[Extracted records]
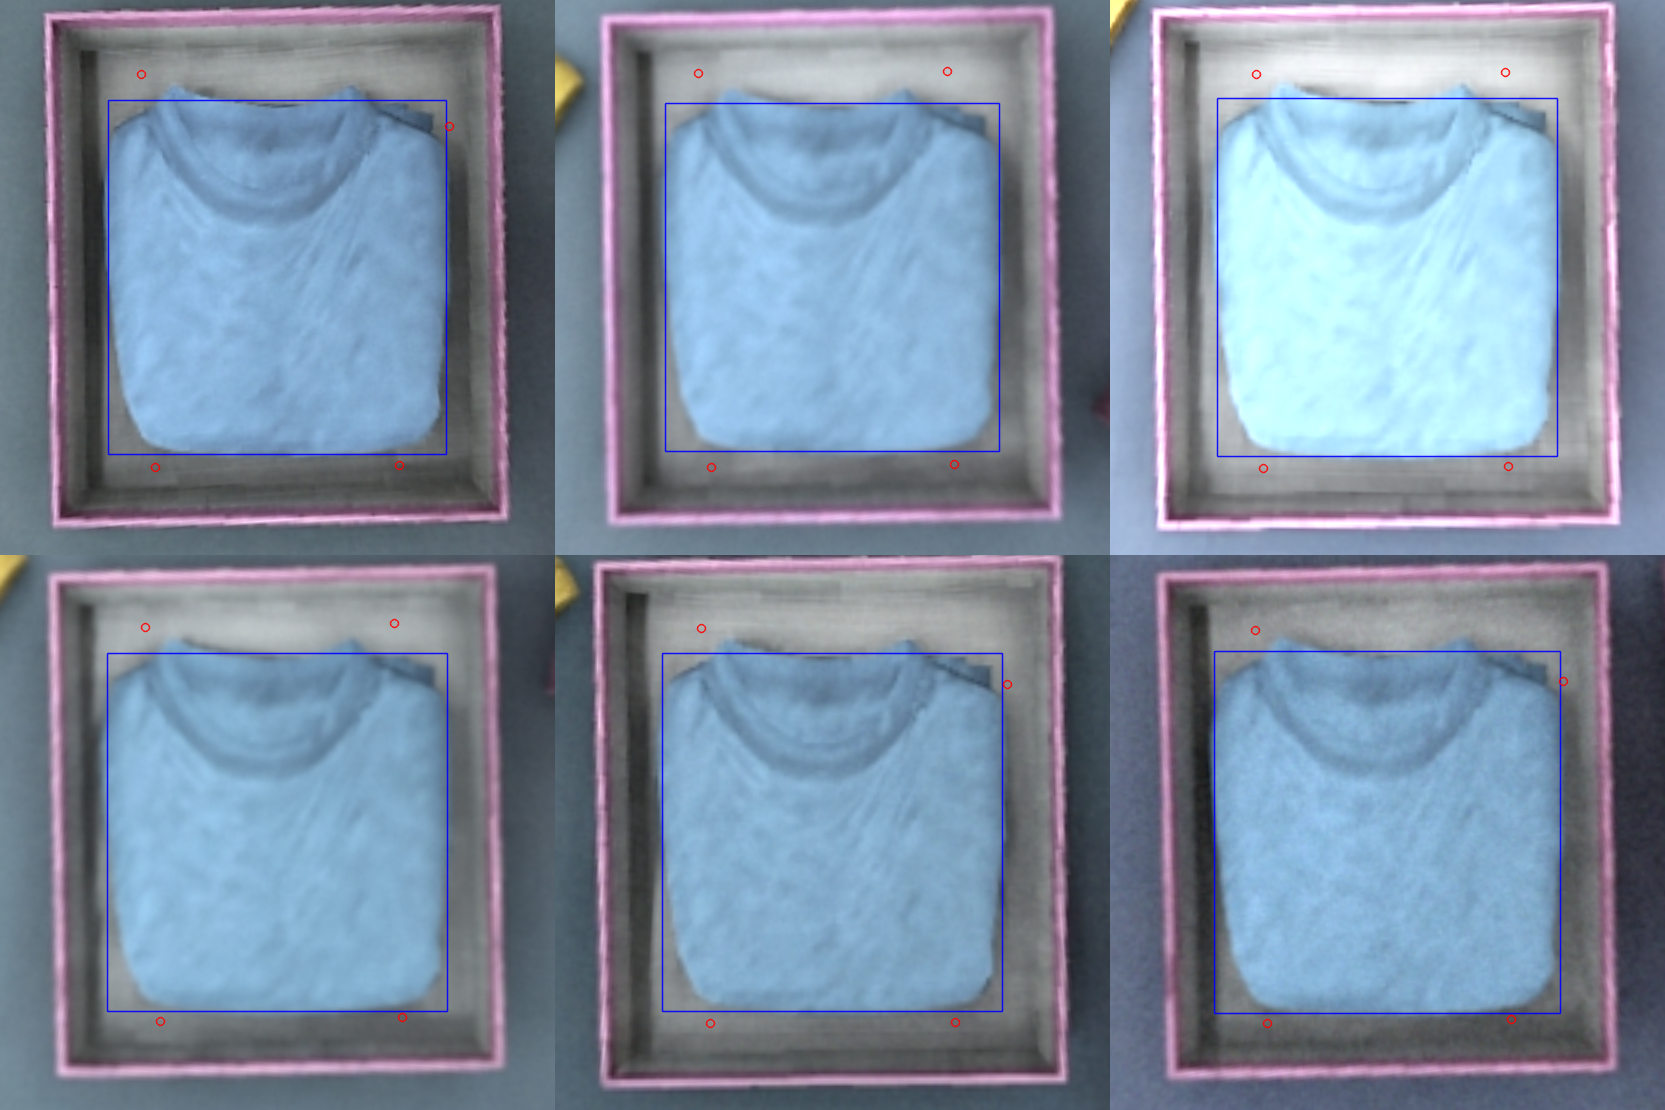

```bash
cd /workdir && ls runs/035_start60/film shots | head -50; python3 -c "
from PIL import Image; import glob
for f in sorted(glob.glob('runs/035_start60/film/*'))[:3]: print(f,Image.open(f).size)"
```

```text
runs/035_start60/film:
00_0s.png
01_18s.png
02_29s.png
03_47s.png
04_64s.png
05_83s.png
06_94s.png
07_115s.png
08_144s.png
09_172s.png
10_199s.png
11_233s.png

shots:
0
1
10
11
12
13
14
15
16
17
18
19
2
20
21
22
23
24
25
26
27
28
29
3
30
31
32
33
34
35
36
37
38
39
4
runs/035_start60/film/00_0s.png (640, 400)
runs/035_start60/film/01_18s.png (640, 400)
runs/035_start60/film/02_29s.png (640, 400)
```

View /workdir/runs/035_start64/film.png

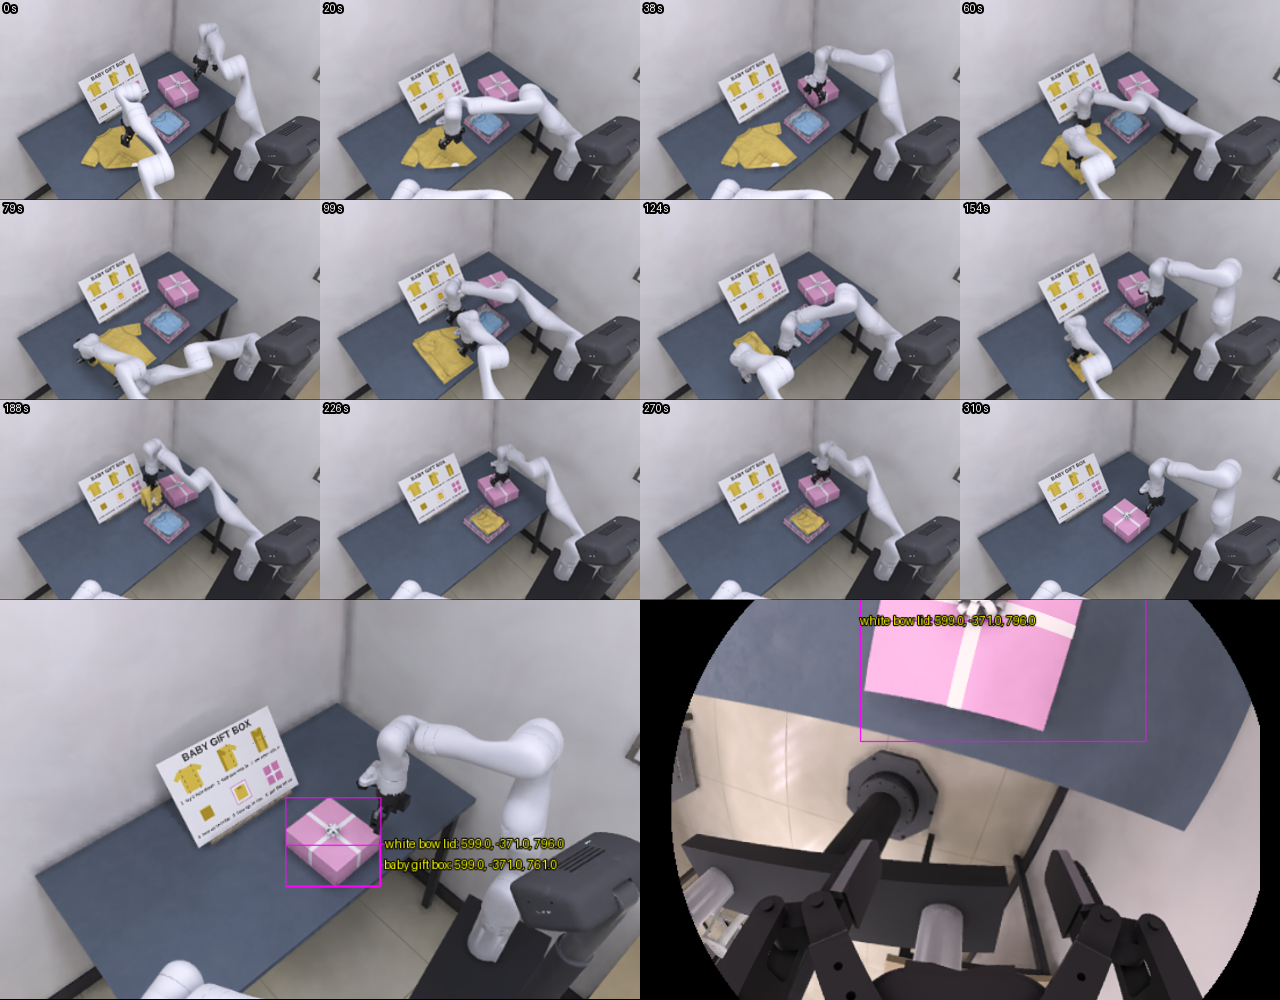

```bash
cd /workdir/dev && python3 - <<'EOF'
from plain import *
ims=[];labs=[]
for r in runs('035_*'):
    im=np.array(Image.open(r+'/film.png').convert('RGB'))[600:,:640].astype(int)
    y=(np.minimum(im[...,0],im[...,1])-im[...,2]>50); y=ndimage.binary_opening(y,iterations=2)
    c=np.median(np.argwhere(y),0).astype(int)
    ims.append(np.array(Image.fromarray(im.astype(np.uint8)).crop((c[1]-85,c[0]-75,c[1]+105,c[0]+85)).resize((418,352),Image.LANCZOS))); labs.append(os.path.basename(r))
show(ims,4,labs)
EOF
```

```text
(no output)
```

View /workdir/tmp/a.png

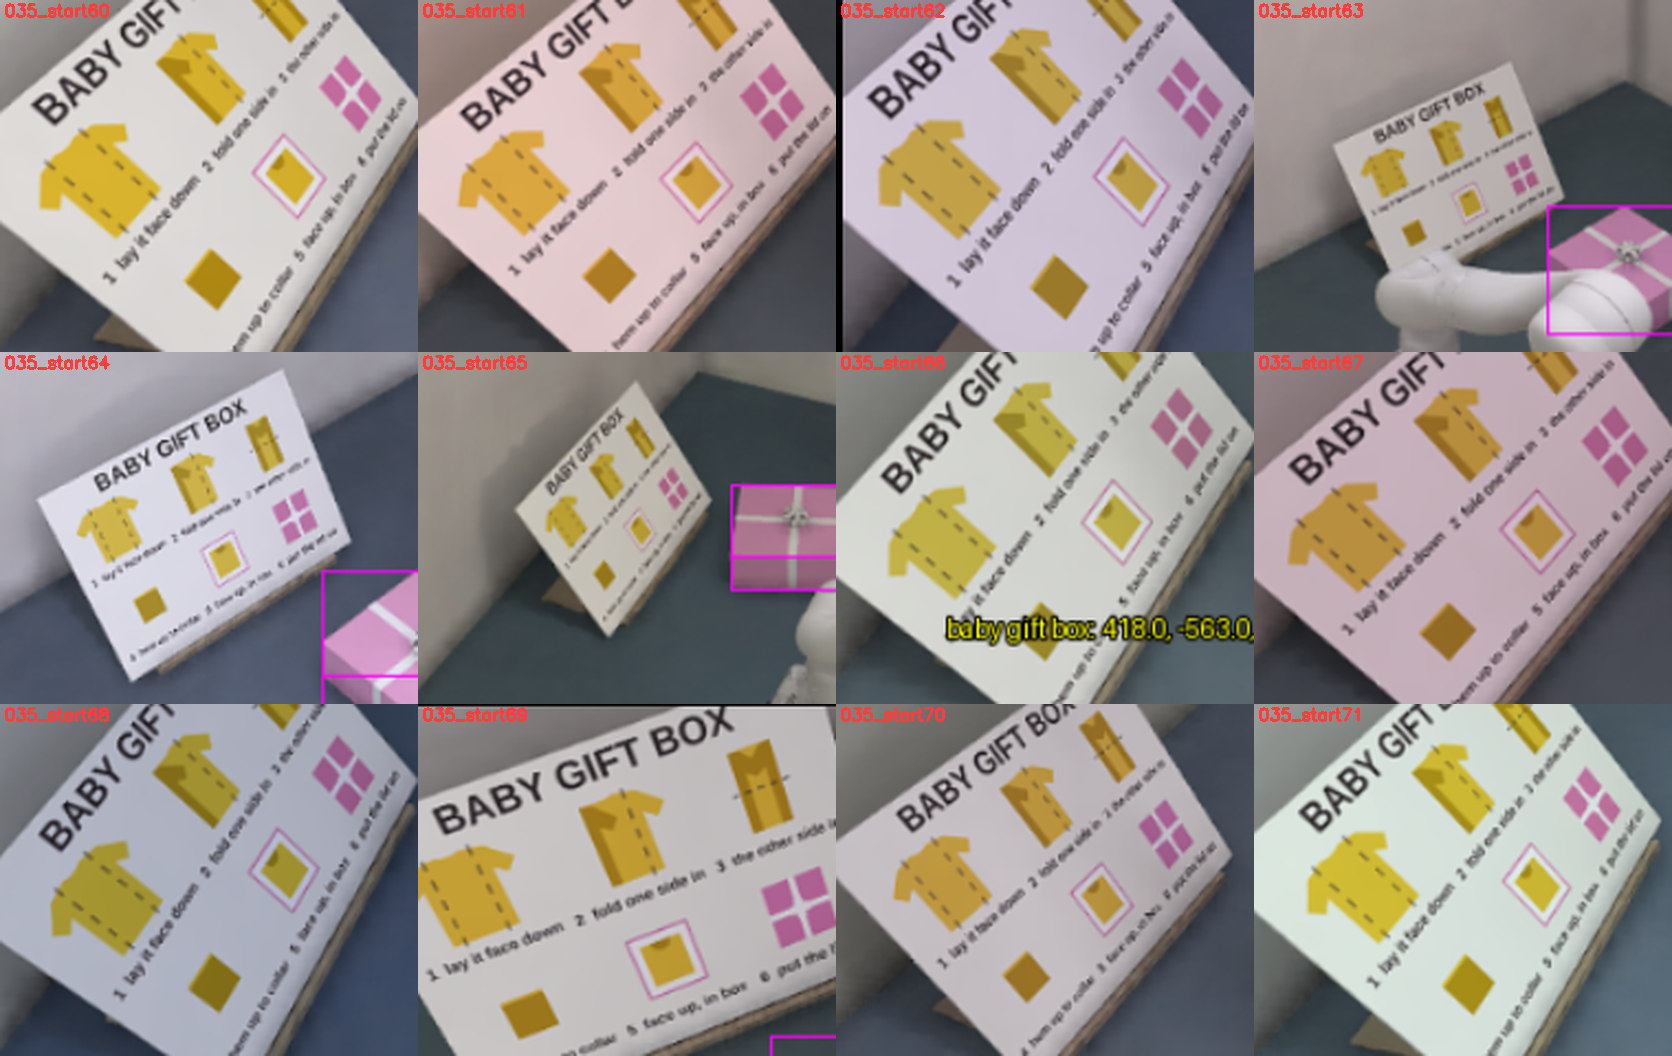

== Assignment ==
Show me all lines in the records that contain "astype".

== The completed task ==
    im=np.array(Image.open(r+'/film.png').convert('RGB'))[600:,:640].astype(int)
    c=np.median(np.argwhere(y),0).astype(int)
    ims.append(np.array(Image.fromarray(im.astype(np.uint8)).crop((c[1]-85,c[0]-75,c[1]+105,c[0]+85)).resize((418,352),Image.LANCZOS))); labs.append(os.path.basename(r))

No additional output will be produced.